When the Soviet Union began to fall apart, and new, independent nations were forming in its place, world economists wondered what would become of these new governments. How would they compete in the global economy? Would they be able to develop into prosperous nations?
In the immediate aftermath of the break-up of the Soviet Union, these new nations in Central Asia were disorganised and not ready for the complexities of a world economy that was racing towards the 21st century. There were years of political corruption and seemingly devastating civil wars. However, hope remained that countries such as Georgia, Uzbekistan and Kazakhstan would recover because they had the most important thing necessary to invigorate an economy – natural resources.
Those who held on to the belief that these new nations had what it took to be major players in the world economy have recently been proven correct. A new report by the International Finance Corporation and the World Bank found that since 2005, the Central Asian region, along with Eastern Europe, leads the world in enhancing the business climate for local firms.
The region is now the second most business friendly in the world, ranked higher than East Asia and the Pacific. The question that needs to be asked is how did this happen? How did these countries go from struggling to a state of surging so fast? The answer to that question is through governmental reforms.
Central Asian countries created an environment of business ease by making it easier to register property, pay taxes, enforce contracts and resolve insolvency. Since 2005, European and Central Asian economies have implemented nearly 400 institutional and regulatory reforms. That is more than any other region in the world.

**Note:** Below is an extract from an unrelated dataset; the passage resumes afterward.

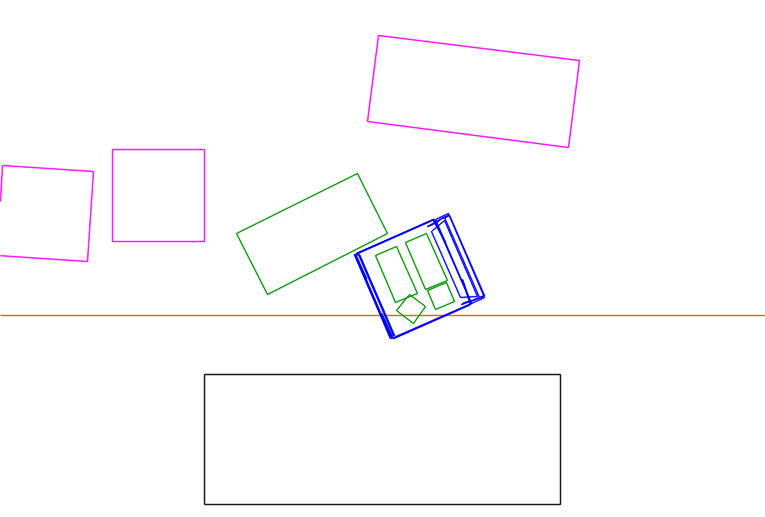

In an article on finchannel.com, director of Global Indicators and Analysis of the World Bank Group Augusto Lopez-Claros said, “Many of these reforms have been implemented in the context of EU accession negotiations. Economic integration and the desire to catch up with more prosperous partners have been a powerful incentives to promote ambitious reform agendas.” Based on this information, it seems that the future will only get brighter for investors looking to invest their funds in Central Asia.
One country that has made exceptional progress in terms of business leaps since 2005 is Georgia. Ranked ninth in the 2013 report, it has made 35 institutional and regulatory reforms since 2005 and improved in six areas in 2012 alone – more than another other economy in the world. Some of these reforms strengthened its secured transactions system, made getting electricity easier by simplifying the process of connecting new customers, and reduced the time to export and import by creating customs clearance zones.
These types of reforms are happening all over the region, and because of it, many see Central Asia as a future hub of the world economy. The abundant natural recourses are getting tapped in each area because the governments understand the potential its nations have as economic powers. It is the investor’s obligation to take advantage of this enormous opportunity.